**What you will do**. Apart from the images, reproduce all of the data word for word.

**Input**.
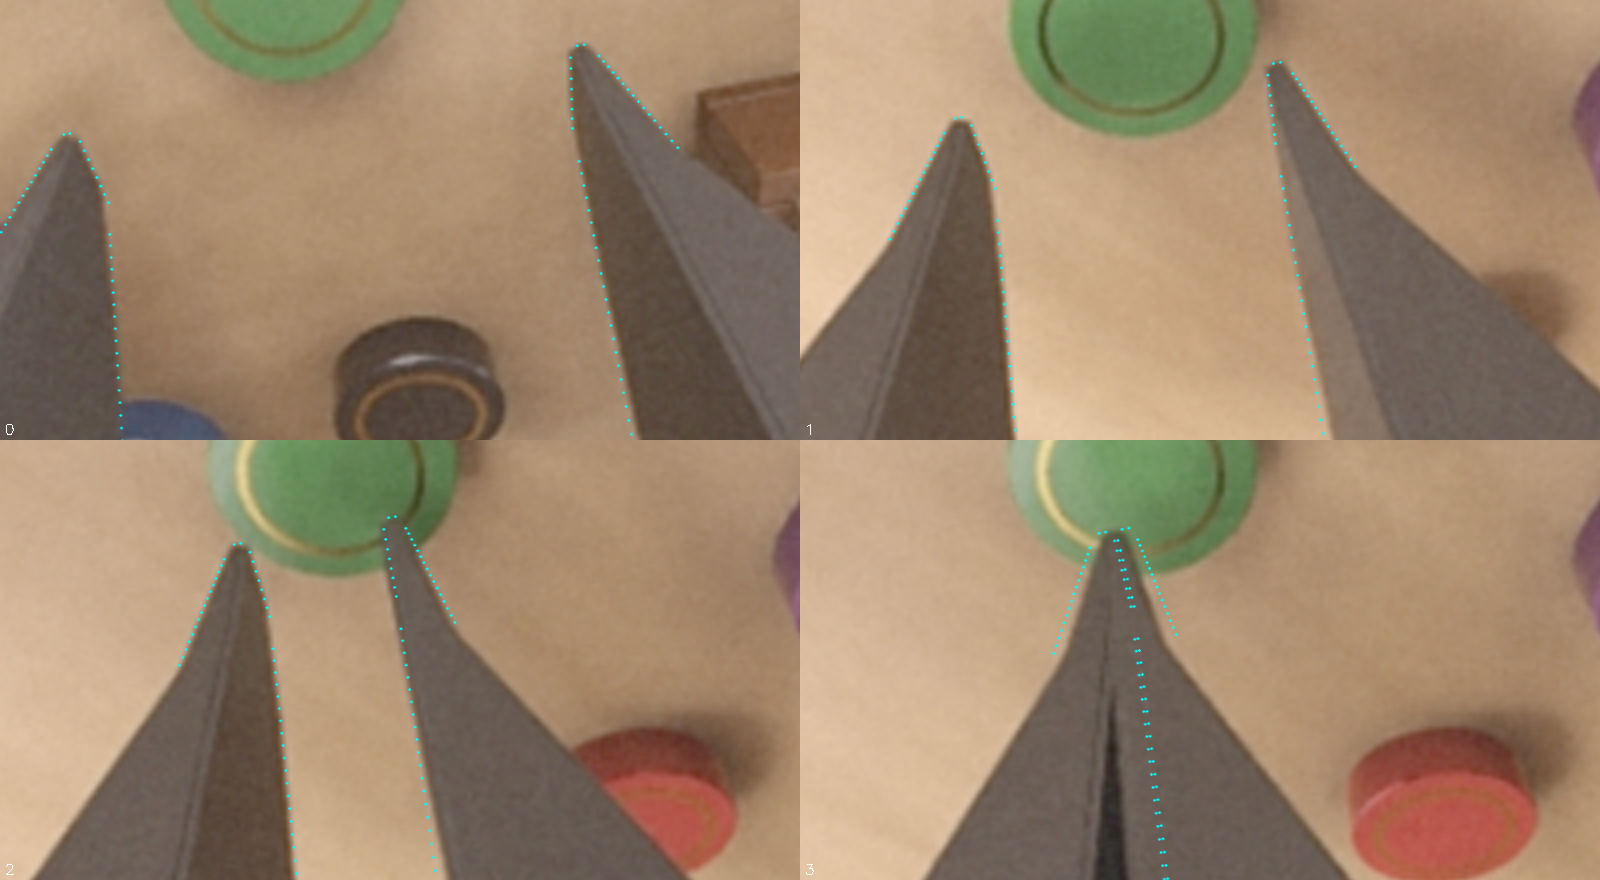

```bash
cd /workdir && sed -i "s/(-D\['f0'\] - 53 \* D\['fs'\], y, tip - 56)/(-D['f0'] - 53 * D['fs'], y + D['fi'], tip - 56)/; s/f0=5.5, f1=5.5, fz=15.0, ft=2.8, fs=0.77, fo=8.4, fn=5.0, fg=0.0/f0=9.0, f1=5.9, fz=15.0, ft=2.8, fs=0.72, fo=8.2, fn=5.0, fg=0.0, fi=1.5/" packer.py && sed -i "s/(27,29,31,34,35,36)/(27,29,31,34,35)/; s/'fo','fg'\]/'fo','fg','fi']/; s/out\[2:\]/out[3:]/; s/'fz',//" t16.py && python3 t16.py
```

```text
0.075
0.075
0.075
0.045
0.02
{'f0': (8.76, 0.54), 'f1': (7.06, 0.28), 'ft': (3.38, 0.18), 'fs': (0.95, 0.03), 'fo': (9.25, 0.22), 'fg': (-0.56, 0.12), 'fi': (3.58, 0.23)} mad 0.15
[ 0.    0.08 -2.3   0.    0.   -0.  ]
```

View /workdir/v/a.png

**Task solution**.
```bash
cd /workdir && sed -i "s/(-D\['f0'\] - 53 \* D\['fs'\], y, tip - 56)/(-D['f0'] - 53 * D['fs'], y + D['fi'], tip - 56)/; s/f0=5.5, f1=5.5, fz=15.0, ft=2.8, fs=0.77, fo=8.4, fn=5.0, fg=0.0/f0=9.0, f1=5.9, fz=15.0, ft=2.8, fs=0.72, fo=8.2, fn=5.0, fg=0.0, fi=1.5/" packer.py && sed -i "s/(27,29,31,34,35,36)/(27,29,31,34,35)/; s/'fo','fg'\]/'fo','fg','fi']/; s/out\[2:\]/out[3:]/; s/'fz',//" t16.py && python3 t16.py
```

```text
0.075
0.075
0.075
0.045
0.02
{'f0': (8.76, 0.54), 'f1': (7.06, 0.28), 'ft': (3.38, 0.18), 'fs': (0.95, 0.03), 'fo': (9.25, 0.22), 'fg': (-0.56, 0.12), 'fi': (3.58, 0.23)} mad 0.15
[ 0.    0.08 -2.3   0.    0.   -0.  ]
```

View /workdir/v/a.png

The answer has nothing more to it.